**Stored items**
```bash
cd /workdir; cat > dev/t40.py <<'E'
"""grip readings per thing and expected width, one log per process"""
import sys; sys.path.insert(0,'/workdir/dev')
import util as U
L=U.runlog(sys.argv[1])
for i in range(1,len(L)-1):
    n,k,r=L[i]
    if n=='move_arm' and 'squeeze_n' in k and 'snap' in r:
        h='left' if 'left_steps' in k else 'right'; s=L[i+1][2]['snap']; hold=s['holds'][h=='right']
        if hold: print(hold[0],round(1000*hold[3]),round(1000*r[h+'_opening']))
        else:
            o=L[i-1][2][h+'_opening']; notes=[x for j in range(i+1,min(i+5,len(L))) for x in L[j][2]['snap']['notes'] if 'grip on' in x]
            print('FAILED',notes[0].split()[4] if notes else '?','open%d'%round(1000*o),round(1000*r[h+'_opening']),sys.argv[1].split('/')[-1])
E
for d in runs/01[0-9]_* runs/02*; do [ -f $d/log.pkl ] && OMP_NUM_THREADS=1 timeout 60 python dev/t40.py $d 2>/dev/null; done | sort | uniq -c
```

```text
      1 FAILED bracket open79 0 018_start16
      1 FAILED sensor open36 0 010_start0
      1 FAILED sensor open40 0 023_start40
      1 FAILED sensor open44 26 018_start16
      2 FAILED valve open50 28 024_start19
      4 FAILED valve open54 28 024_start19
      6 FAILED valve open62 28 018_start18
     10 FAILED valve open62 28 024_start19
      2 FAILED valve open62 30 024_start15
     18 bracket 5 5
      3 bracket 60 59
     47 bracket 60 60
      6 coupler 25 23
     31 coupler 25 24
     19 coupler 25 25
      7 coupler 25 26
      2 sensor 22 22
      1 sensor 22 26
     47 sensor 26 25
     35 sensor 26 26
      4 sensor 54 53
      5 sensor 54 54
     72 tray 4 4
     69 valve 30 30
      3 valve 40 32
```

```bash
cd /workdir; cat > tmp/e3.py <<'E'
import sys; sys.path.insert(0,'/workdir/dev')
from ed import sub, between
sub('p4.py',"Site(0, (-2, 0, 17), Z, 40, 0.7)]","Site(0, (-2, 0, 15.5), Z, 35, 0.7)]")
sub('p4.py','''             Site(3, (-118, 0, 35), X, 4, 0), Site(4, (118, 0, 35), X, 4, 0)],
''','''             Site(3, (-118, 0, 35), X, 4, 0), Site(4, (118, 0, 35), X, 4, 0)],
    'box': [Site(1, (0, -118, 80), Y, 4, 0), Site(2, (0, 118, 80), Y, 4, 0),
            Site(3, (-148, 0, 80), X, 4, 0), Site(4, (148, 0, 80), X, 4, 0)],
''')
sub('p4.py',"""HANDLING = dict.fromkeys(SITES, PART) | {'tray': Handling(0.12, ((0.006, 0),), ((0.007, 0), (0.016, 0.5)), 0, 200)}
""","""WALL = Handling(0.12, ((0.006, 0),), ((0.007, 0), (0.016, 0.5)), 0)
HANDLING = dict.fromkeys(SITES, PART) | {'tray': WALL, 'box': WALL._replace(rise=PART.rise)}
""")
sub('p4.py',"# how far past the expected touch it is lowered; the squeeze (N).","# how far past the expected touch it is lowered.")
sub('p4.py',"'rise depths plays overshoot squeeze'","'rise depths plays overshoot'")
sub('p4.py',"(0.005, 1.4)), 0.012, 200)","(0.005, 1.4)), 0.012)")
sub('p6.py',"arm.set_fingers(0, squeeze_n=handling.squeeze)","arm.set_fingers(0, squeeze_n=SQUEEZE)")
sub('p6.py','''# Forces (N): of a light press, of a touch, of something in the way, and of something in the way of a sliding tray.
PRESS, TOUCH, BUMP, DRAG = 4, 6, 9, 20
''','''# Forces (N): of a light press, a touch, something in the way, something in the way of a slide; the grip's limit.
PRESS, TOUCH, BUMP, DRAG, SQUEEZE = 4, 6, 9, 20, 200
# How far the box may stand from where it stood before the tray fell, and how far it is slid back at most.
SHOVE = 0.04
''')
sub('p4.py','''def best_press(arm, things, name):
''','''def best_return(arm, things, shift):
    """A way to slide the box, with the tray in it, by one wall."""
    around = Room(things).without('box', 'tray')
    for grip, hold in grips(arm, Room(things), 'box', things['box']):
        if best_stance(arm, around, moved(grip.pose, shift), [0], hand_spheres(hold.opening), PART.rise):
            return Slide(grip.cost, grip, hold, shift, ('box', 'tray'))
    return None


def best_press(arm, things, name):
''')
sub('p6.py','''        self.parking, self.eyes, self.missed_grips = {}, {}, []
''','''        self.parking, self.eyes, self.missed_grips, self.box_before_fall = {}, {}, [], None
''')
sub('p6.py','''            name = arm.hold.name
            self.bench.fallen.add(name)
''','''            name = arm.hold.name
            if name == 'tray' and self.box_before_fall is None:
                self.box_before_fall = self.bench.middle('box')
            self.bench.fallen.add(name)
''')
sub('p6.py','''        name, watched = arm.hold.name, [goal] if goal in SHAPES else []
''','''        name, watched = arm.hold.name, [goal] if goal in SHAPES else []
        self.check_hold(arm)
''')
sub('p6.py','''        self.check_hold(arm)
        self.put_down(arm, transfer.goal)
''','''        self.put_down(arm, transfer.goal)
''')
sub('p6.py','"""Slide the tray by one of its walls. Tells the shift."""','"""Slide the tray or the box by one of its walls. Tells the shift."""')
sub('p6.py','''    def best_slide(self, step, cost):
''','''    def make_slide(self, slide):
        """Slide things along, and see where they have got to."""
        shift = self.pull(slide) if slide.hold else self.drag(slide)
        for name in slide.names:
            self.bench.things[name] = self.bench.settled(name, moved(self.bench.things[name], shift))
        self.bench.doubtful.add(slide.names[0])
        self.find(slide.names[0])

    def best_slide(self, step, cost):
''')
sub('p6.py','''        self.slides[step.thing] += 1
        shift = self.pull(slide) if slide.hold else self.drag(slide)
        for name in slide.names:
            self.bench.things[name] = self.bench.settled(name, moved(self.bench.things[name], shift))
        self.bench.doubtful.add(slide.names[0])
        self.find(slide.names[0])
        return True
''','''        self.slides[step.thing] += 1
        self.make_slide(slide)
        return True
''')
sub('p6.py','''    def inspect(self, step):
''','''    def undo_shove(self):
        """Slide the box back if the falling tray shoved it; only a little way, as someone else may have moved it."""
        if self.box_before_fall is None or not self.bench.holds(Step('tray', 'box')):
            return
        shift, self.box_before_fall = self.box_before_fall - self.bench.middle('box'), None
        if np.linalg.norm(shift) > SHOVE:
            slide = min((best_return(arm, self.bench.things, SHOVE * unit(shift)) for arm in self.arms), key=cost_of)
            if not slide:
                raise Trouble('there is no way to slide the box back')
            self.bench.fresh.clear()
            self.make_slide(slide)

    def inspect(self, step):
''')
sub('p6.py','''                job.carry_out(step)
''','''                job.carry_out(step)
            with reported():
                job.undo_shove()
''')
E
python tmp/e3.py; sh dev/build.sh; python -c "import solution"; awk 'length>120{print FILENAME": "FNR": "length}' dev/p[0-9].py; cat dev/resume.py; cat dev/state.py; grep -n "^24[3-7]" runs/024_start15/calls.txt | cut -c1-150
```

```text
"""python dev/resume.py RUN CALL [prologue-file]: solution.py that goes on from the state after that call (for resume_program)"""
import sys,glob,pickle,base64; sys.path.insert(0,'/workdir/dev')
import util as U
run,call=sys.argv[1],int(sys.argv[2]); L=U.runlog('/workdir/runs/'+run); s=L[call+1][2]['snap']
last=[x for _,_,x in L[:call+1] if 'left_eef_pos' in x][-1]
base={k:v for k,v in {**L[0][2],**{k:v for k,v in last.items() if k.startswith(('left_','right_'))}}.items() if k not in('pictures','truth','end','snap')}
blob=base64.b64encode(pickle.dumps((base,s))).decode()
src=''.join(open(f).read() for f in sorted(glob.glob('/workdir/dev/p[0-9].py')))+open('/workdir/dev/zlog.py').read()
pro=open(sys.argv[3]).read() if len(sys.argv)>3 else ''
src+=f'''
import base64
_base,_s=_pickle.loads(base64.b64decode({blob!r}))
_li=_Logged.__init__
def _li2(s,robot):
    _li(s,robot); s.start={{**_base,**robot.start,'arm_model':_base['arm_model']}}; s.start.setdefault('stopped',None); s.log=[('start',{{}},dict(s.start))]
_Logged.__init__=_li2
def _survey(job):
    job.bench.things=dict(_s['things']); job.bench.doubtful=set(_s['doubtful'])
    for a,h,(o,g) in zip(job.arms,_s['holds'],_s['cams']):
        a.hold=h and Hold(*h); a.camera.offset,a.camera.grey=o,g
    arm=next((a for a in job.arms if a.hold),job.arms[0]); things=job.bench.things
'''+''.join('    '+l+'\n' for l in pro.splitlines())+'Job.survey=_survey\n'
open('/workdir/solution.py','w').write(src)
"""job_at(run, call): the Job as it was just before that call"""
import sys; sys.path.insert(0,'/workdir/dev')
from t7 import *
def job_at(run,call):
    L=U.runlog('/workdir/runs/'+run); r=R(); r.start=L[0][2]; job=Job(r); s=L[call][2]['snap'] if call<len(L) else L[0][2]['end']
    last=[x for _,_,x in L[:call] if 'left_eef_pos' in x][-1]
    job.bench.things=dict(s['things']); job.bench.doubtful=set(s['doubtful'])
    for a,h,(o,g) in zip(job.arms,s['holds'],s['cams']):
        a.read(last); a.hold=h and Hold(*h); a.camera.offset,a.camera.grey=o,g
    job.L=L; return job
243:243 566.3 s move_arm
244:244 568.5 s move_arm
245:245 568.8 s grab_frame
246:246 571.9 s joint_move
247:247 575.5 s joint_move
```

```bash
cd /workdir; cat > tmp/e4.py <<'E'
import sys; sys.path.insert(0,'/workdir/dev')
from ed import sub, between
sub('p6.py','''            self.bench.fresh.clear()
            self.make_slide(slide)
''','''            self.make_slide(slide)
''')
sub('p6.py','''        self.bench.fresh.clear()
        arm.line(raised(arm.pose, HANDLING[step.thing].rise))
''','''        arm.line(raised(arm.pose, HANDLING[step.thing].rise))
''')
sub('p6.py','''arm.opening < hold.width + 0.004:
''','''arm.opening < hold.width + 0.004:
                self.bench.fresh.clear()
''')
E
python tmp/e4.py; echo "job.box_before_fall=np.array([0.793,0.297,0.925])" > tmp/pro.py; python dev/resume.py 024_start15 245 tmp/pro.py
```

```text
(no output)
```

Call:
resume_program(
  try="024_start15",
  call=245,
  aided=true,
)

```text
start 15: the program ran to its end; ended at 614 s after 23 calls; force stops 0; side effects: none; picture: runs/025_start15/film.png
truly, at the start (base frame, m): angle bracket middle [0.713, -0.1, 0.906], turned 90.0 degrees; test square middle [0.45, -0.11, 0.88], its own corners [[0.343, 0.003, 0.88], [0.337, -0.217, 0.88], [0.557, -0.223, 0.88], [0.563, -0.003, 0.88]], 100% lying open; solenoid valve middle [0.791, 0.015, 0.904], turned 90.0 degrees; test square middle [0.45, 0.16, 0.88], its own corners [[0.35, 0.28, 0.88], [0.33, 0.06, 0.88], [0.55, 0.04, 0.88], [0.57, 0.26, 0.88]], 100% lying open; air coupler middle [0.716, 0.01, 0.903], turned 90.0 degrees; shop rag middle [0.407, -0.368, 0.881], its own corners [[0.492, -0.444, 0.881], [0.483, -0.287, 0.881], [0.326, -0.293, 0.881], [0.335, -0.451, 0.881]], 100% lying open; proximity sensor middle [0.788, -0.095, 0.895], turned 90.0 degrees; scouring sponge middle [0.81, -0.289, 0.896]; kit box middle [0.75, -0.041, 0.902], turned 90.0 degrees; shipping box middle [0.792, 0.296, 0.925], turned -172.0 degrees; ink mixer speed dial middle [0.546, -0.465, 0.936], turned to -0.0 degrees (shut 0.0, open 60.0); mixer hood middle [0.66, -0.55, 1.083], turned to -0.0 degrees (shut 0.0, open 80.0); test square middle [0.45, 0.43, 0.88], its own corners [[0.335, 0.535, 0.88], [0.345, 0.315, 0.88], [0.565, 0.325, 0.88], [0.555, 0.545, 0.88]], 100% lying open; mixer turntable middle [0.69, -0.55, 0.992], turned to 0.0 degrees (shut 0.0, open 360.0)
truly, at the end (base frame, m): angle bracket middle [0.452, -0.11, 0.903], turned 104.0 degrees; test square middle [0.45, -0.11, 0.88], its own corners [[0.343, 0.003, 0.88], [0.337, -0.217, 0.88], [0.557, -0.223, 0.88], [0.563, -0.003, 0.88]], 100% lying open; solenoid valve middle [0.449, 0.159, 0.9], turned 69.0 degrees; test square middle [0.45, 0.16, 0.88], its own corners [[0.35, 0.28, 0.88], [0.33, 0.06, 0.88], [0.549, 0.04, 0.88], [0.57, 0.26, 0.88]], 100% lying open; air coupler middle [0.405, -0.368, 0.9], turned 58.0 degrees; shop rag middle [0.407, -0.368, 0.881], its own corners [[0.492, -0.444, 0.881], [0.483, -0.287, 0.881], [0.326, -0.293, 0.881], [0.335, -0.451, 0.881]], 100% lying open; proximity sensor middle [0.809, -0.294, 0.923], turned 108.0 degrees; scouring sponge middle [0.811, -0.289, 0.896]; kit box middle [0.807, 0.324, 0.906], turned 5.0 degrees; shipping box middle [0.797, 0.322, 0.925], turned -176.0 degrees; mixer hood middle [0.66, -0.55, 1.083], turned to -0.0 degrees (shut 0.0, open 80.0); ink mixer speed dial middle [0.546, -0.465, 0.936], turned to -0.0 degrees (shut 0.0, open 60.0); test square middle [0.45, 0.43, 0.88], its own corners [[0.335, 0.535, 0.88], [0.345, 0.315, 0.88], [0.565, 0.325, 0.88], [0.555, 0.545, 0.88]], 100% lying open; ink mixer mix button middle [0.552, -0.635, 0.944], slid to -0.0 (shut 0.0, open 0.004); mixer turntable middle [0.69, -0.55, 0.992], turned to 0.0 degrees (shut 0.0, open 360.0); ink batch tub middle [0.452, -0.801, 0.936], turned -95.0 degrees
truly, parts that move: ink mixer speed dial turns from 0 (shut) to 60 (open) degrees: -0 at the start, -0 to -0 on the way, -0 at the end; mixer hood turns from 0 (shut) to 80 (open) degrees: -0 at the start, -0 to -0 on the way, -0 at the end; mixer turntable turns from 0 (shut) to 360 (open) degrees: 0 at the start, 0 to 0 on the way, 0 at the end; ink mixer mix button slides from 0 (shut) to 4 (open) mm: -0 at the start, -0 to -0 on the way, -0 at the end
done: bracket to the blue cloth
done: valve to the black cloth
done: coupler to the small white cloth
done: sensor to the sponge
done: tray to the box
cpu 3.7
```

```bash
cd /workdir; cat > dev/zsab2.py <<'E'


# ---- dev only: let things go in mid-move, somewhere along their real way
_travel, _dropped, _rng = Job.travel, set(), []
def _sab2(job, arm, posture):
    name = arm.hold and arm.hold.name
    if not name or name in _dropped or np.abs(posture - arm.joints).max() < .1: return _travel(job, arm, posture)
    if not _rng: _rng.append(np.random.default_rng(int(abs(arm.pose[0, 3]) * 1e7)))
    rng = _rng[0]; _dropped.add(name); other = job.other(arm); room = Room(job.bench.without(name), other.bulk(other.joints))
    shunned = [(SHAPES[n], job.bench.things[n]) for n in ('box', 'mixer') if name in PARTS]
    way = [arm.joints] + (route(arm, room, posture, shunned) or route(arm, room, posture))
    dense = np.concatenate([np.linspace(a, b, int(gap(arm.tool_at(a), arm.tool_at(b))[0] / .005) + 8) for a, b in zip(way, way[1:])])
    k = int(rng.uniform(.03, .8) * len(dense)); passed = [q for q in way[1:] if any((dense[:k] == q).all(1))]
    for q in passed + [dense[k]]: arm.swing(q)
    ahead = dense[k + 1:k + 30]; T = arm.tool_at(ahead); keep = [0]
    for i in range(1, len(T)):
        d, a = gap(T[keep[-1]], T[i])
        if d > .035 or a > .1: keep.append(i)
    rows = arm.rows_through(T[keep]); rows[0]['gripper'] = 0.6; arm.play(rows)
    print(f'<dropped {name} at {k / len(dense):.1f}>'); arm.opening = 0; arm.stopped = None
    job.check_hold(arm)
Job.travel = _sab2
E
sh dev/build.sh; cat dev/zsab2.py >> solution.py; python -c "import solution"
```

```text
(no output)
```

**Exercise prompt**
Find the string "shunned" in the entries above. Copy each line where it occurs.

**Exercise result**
    shunned = [(SHAPES[n], job.bench.things[n]) for n in ('box', 'mixer') if name in PARTS]
    way = [arm.joints] + (route(arm, room, posture, shunned) or route(arm, room, posture))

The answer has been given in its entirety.